Inequality is everywhere

Of late, inequality and related matters have occupied space in political discourse. Inequality is painted as a disease in India to be treated urgently.

However, it is more pronounced globally. in 2017, the bottom half of the global population owned less than 1 per cent of total wealth; while the richest 1 per cent alone held about 50 per cent of all wealth. Technology has played a part.

Millions of makers/sellers of photo film, processing labs, album sellers, were displaced by a handful of mobile makers with cameras and sharing apps.

Such disparity in sports, education, business, corporate world, etc. is a global phenomenon. This happens due to tech disruption which is unpredictable and unstoppable, uneven.

V Vijaykumar

Pune

Say no to Inheritance Tax

The news report ‘Prime Minister tears into Congress over alleged plans to tax inherited wealth’ (April 25) highlights vicious debate spurred on Sam Pitroda’s suggestion on US model of inheritance tax at 45-50 per cent.

Sam Pitroda was a prominent policy maker on various projects of the Congress government for three decades from 1980 to 2009 but unfortunately he misunderstood the social fabric, Inheritance laws, business ecosystem and direct tax structure of the country.

Estate duty was abolished in 1985 by the Congress government and Wealth Tax was abolished in 2016 by the NDA government.

Therefore, Congress should have nipped the issue of inheritance tax in the bud.

There are provisions of inheritance in the Hindu Undivided families (HUF) in the Income Tax Act and Trust laws.
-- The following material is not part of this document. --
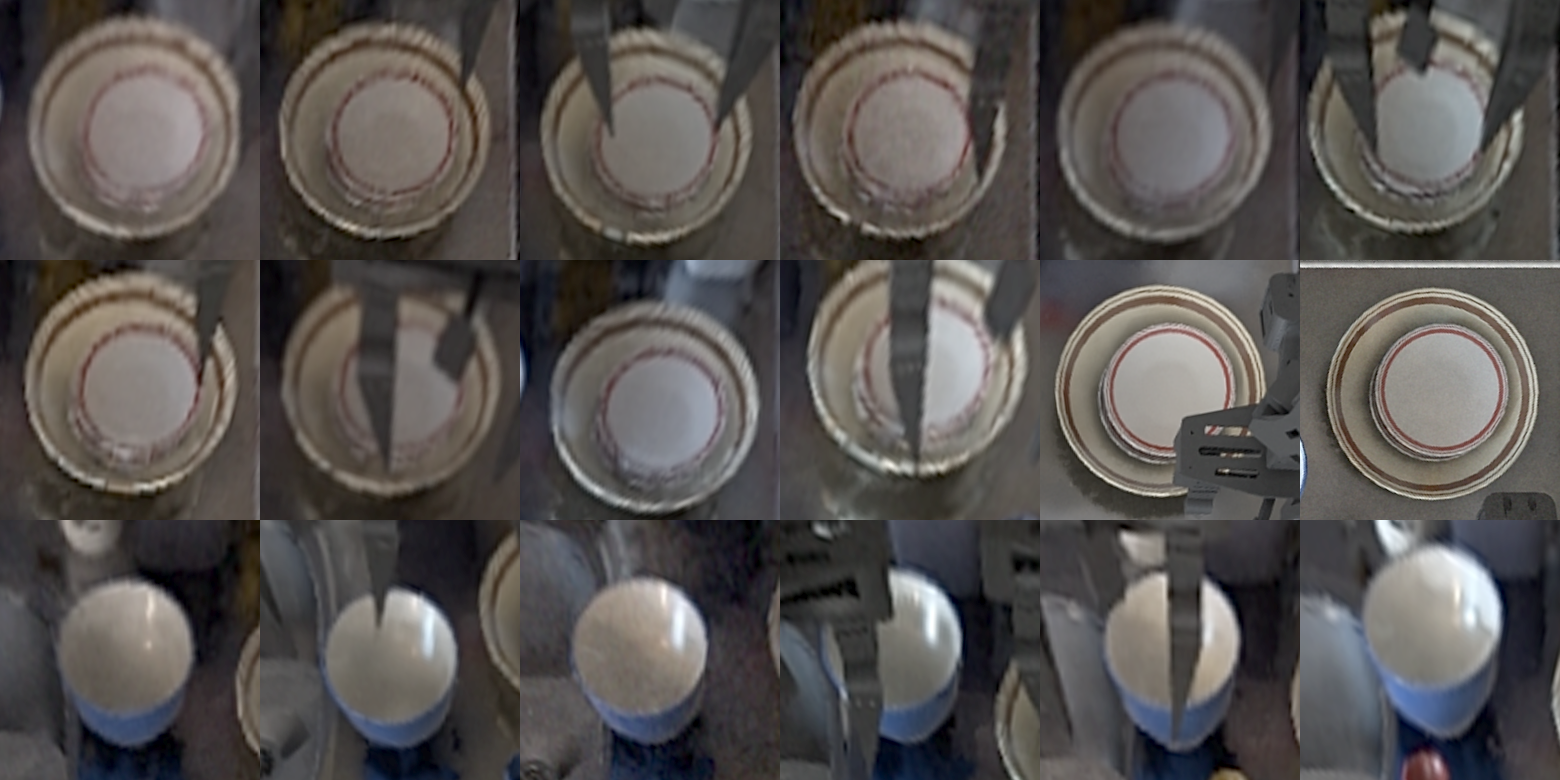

In business families the inherited assets continue in the running business and industrial entities of the inheritors.

By way of charging the inheritance tax, the social fabric and economy as a whole will badly suffer.

Sam Pitroda’s suggestion is unthoughtful, untimely and regressive. At the end of the second phase of polling, Congress must disown the idea of inheritance tax.

Vinod Johri

New Delhi

SFBs’ contribution

Apropos ‘Small Finance Banks’ universal’ conundrum’ (April 25), the writers bring to the fore that Small Finance Banks are serving the underserved markets.

They have fostered financial inclusion with deep rural coverage with augmented access to micro finance and well balanced geographical coverage.

But their risk management policies need to be tightened tuning them to prudential lending with good recovery process.

Above all consolidating them with other universal banks may ensure risk reduction.

But it will lose its tag as a saviour of the unbanked masses who need vibrant financial inclusion.

NR Nagarajan

Sivakasi

IT’s woes

This refers to the edit ‘IT’s time for a reset’, India is nothing more than a back office for the IT industry in the US. The current downturn in the IT sector is due to the downturn of this sector in the US.

This is reflected in not just the audited results of the top IT firms in India but also the reduction in the number of employees working for them.

With AI expected to be operational in the next couple of years, a further disruption is in store.